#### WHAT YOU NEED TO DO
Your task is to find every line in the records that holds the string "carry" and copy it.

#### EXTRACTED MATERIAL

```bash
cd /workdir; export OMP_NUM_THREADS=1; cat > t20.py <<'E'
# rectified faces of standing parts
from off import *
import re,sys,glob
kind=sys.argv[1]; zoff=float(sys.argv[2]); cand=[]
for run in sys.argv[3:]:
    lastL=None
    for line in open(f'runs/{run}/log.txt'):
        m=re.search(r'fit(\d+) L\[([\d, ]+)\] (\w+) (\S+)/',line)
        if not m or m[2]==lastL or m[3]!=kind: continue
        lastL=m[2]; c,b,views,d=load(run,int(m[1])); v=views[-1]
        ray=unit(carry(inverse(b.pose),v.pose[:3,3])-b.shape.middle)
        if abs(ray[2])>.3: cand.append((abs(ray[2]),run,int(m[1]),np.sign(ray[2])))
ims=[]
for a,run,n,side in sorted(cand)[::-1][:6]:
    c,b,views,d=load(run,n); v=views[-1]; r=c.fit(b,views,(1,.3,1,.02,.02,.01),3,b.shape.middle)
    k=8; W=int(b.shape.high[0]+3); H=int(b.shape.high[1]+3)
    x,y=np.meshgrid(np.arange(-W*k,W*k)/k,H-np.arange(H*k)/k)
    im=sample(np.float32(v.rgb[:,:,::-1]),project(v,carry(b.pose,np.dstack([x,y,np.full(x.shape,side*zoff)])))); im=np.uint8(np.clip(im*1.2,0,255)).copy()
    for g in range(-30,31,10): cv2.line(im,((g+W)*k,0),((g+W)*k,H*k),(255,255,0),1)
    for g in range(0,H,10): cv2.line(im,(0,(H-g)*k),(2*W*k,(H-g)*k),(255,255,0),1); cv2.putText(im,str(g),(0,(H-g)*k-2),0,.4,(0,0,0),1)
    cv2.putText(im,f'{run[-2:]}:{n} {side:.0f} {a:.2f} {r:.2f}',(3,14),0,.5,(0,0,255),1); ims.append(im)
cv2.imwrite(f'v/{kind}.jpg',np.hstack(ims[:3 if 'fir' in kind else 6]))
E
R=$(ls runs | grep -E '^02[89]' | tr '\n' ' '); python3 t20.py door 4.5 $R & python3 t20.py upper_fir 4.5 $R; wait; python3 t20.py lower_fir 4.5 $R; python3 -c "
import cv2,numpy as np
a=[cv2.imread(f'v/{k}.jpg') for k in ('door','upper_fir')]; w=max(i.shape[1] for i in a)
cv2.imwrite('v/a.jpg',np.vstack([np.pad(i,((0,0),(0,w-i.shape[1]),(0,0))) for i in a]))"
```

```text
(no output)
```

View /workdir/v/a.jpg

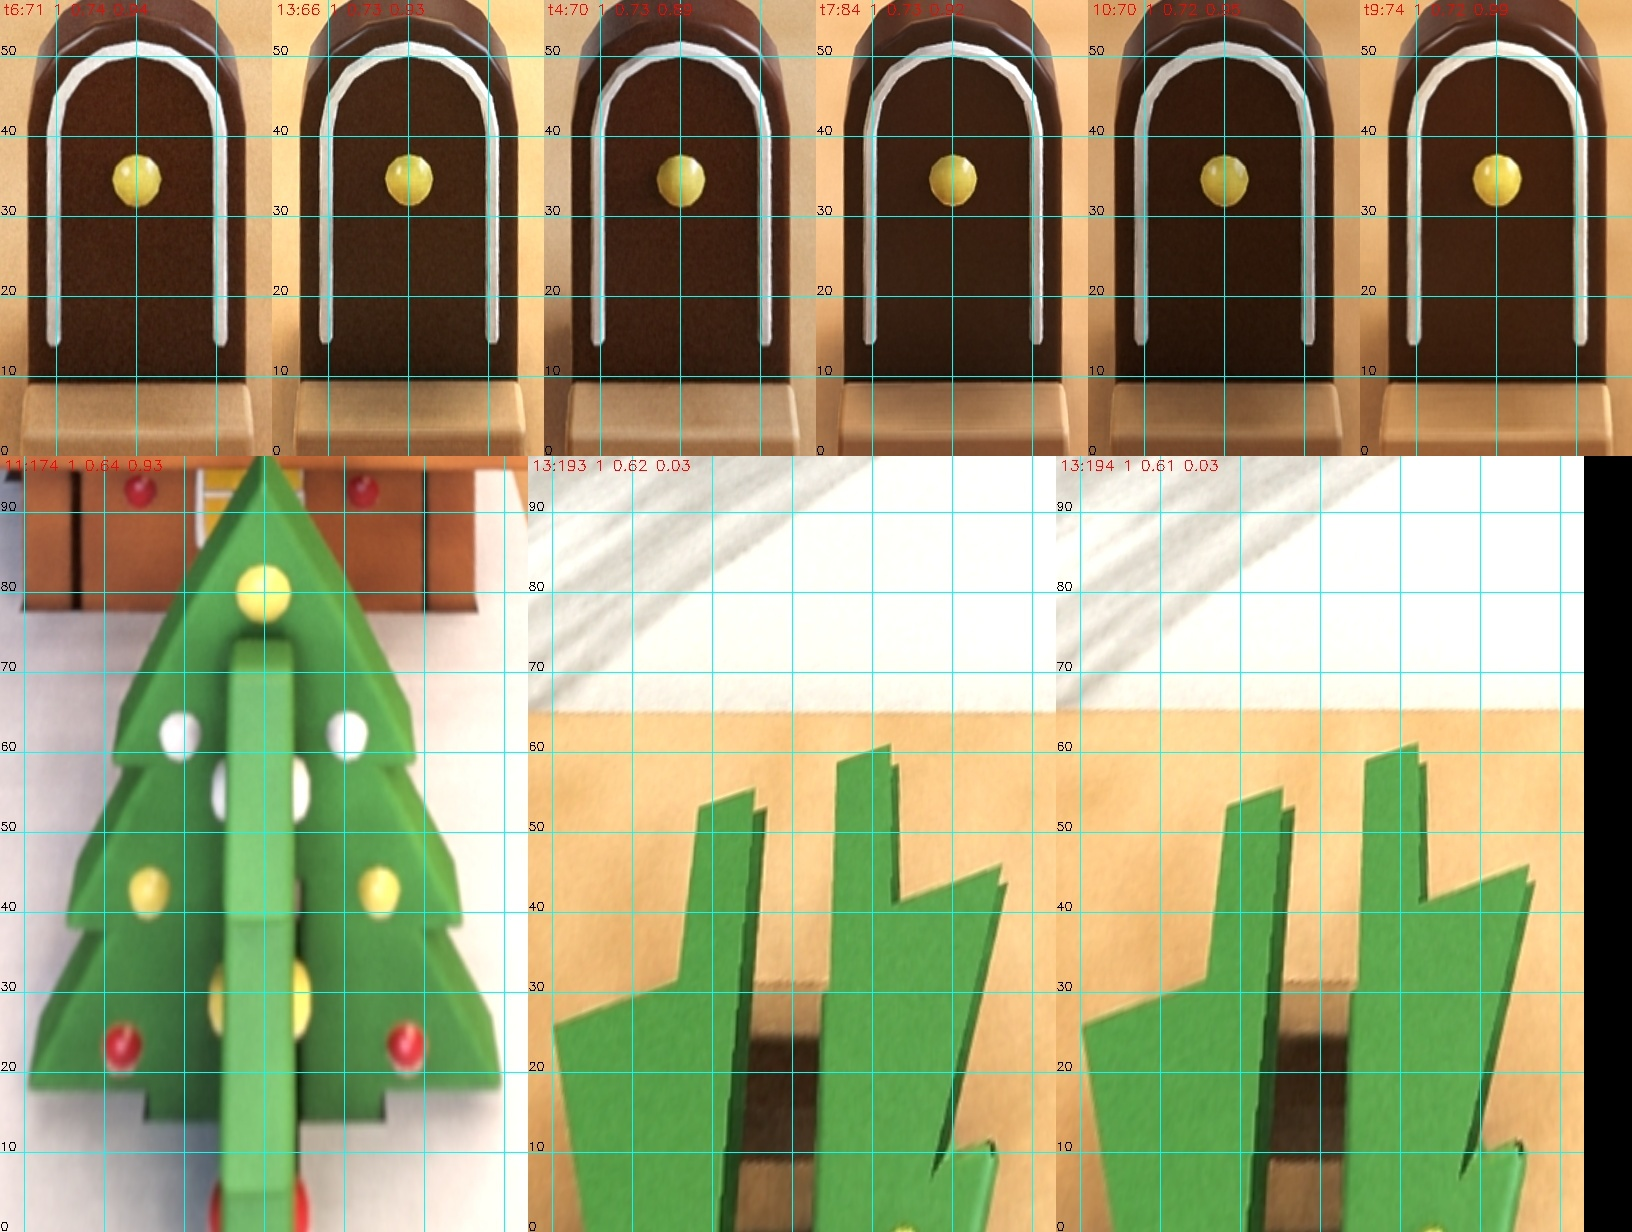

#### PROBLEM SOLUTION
        ray=unit(carry(inverse(b.pose),v.pose[:3,3])-b.shape.middle)
    im=sample(np.float32(v.rgb[:,:,::-1]),project(v,carry(b.pose,np.dstack([x,y,np.full(x.shape,side*zoff)])))); im=np.uint8(np.clip(im*1.2,0,255)).copy()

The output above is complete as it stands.